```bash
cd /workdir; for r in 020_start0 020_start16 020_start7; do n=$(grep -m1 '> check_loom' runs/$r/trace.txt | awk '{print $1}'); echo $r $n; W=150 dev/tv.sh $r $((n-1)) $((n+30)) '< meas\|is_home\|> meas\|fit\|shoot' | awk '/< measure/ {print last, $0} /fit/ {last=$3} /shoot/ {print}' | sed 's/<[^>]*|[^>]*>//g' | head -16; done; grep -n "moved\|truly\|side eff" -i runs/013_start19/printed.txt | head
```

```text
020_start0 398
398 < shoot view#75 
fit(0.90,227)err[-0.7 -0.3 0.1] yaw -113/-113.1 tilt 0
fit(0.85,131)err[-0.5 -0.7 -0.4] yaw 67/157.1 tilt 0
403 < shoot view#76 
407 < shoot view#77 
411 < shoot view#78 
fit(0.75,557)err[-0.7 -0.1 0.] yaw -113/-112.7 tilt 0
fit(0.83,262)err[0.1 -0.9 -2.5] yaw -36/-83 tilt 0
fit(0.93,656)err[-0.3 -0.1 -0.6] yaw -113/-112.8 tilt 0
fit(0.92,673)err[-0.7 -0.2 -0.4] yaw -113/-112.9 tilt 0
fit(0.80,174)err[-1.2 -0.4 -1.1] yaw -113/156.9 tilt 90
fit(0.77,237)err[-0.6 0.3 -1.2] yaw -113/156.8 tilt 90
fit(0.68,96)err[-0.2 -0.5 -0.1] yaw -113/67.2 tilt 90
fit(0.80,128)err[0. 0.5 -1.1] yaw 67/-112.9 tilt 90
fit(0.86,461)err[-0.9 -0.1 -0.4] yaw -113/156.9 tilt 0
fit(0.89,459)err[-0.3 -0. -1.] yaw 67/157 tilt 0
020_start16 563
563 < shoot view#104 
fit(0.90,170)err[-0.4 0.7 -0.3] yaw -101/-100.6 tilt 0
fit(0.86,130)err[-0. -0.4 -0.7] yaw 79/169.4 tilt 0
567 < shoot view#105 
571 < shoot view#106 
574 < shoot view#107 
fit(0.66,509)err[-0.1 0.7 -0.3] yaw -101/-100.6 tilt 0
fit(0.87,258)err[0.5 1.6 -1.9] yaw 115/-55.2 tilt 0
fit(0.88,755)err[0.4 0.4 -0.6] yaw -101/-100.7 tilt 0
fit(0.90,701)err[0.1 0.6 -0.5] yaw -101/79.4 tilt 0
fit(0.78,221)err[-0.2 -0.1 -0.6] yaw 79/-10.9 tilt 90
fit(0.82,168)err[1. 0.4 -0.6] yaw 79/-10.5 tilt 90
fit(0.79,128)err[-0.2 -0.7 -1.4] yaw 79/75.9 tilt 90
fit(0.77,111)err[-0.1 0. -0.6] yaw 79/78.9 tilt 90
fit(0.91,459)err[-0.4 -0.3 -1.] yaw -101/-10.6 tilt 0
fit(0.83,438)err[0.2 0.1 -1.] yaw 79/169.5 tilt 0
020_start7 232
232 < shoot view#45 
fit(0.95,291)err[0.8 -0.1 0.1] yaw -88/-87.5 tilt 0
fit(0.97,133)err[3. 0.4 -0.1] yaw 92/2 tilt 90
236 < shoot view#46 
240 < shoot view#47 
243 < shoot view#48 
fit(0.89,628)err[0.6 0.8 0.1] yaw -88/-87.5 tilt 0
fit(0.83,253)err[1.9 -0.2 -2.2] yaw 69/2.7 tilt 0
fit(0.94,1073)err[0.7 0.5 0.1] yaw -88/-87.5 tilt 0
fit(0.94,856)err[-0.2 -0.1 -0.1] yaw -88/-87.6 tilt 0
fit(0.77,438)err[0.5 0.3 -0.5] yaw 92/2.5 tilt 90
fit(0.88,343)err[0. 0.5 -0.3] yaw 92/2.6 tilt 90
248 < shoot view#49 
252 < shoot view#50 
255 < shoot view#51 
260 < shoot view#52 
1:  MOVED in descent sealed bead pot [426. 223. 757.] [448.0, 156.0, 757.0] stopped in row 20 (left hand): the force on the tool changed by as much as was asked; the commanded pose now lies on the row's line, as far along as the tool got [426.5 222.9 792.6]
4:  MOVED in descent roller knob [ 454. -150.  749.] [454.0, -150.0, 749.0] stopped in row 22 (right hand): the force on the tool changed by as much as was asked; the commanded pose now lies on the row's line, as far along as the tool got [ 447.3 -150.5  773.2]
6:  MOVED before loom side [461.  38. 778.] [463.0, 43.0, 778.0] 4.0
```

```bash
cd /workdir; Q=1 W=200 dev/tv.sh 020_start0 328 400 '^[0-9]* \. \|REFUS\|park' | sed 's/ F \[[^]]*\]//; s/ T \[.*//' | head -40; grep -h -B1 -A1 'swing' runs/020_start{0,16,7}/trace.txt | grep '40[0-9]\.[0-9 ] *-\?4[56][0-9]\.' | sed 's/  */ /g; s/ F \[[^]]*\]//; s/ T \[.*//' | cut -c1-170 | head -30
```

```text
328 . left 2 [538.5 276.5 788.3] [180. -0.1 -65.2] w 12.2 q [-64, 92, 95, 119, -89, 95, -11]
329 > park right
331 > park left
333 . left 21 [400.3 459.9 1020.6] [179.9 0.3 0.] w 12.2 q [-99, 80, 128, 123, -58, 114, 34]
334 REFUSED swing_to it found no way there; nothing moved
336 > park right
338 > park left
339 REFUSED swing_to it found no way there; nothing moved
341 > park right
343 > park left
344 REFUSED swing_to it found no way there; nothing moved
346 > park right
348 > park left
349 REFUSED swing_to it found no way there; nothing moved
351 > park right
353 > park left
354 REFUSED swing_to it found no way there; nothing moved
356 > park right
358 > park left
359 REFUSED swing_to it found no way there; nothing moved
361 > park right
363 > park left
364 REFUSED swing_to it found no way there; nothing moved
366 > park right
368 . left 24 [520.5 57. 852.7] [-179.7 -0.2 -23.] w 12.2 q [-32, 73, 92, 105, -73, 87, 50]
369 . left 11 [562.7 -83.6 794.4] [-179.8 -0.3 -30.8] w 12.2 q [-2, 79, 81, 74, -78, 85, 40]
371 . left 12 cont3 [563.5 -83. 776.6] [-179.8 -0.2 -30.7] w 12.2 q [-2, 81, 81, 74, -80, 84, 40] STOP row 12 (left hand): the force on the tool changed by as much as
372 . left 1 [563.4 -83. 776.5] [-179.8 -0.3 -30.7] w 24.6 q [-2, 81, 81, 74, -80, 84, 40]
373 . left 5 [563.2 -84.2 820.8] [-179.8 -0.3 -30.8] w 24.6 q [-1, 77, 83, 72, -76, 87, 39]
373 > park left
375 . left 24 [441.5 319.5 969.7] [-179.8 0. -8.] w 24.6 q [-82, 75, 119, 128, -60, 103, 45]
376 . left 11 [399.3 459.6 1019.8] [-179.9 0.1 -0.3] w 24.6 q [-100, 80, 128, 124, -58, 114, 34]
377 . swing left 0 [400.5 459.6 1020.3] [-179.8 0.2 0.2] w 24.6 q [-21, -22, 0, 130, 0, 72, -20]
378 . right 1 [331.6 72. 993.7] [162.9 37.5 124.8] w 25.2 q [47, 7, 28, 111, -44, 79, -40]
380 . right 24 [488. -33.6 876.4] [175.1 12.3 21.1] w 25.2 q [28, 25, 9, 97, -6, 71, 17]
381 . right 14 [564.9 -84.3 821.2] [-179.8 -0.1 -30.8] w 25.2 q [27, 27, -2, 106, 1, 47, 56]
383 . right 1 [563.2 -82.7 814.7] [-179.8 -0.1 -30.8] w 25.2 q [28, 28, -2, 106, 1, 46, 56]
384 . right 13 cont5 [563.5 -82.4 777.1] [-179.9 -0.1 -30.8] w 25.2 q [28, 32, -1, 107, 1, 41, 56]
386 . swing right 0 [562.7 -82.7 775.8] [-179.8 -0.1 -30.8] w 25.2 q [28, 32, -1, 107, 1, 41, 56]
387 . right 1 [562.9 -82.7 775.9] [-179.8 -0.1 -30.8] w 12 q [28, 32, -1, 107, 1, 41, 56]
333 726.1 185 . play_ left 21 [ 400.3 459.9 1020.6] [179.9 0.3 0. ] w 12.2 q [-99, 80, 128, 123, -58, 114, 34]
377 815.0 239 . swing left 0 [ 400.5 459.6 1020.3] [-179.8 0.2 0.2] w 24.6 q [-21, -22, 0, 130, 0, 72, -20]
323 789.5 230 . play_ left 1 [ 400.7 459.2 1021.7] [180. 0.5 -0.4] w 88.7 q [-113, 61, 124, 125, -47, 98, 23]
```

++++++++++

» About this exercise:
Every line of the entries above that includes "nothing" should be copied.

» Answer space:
334 REFUSED swing_to it found no way there; nothing moved
339 REFUSED swing_to it found no way there; nothing moved
344 REFUSED swing_to it found no way there; nothing moved
349 REFUSED swing_to it found no way there; nothing moved
354 REFUSED swing_to it found no way there; nothing moved
359 REFUSED swing_to it found no way there; nothing moved
364 REFUSED swing_to it found no way there; nothing moved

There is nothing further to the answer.